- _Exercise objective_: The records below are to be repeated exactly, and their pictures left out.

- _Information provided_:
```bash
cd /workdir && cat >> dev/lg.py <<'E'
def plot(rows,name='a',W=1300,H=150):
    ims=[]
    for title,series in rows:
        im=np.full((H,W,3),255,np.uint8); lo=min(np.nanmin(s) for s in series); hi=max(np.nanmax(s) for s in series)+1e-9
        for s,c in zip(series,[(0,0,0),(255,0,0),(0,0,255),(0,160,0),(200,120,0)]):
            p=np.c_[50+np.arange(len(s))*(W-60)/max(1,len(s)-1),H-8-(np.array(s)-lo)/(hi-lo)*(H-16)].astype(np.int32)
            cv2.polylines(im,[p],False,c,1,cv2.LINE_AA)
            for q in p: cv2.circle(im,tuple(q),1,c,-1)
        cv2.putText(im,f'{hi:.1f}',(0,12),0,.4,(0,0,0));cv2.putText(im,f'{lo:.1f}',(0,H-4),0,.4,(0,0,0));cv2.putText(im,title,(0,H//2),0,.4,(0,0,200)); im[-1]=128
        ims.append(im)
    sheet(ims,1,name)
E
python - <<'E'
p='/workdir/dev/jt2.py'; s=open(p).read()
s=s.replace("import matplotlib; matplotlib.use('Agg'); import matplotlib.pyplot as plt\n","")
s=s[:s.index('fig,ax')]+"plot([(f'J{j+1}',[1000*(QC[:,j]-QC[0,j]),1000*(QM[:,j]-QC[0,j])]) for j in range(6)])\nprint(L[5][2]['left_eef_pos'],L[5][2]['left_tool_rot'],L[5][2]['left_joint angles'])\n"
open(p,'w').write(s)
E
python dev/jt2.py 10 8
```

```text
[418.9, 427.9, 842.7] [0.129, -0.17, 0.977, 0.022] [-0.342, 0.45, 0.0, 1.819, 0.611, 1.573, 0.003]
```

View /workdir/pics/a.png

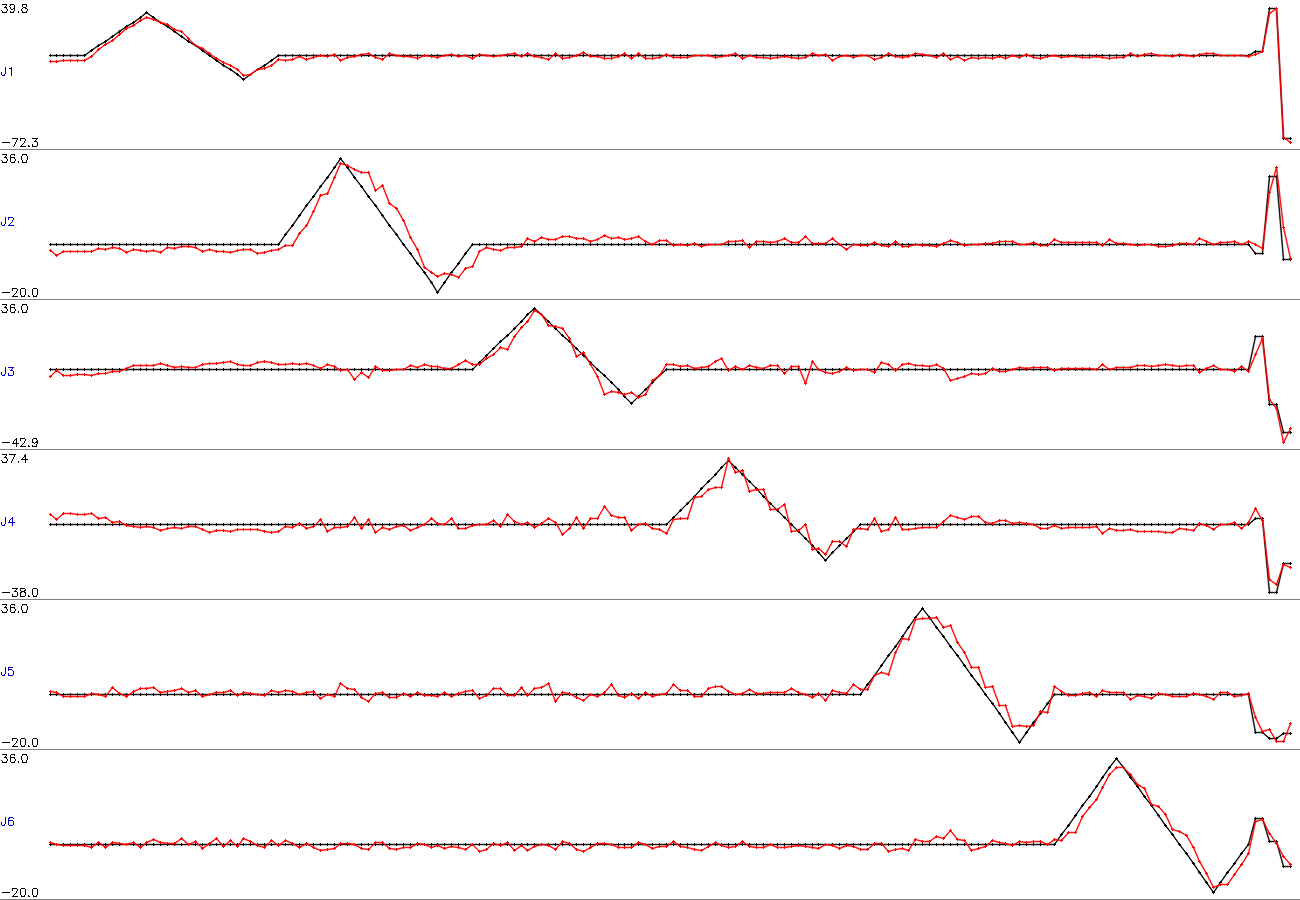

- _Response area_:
```bash
cd /workdir && cat >> dev/lg.py <<'E'
def plot(rows,name='a',W=1300,H=150):
    ims=[]
    for title,series in rows:
        im=np.full((H,W,3),255,np.uint8); lo=min(np.nanmin(s) for s in series); hi=max(np.nanmax(s) for s in series)+1e-9
        for s,c in zip(series,[(0,0,0),(255,0,0),(0,0,255),(0,160,0),(200,120,0)]):
            p=np.c_[50+np.arange(len(s))*(W-60)/max(1,len(s)-1),H-8-(np.array(s)-lo)/(hi-lo)*(H-16)].astype(np.int32)
            cv2.polylines(im,[p],False,c,1,cv2.LINE_AA)
            for q in p: cv2.circle(im,tuple(q),1,c,-1)
        cv2.putText(im,f'{hi:.1f}',(0,12),0,.4,(0,0,0));cv2.putText(im,f'{lo:.1f}',(0,H-4),0,.4,(0,0,0));cv2.putText(im,title,(0,H//2),0,.4,(0,0,200)); im[-1]=128
        ims.append(im)
    sheet(ims,1,name)
E
python - <<'E'
p='/workdir/dev/jt2.py'; s=open(p).read()
s=s.replace("import matplotlib; matplotlib.use('Agg'); import matplotlib.pyplot as plt\n","")
s=s[:s.index('fig,ax')]+"plot([(f'J{j+1}',[1000*(QC[:,j]-QC[0,j]),1000*(QM[:,j]-QC[0,j])]) for j in range(6)])\nprint(L[5][2]['left_eef_pos'],L[5][2]['left_tool_rot'],L[5][2]['left_joint angles'])\n"
open(p,'w').write(s)
E
python dev/jt2.py 10 8
```

```text
[418.9, 427.9, 842.7] [0.129, -0.17, 0.977, 0.022] [-0.342, 0.45, 0.0, 1.819, 0.611, 1.573, 0.003]
```

View /workdir/pics/a.png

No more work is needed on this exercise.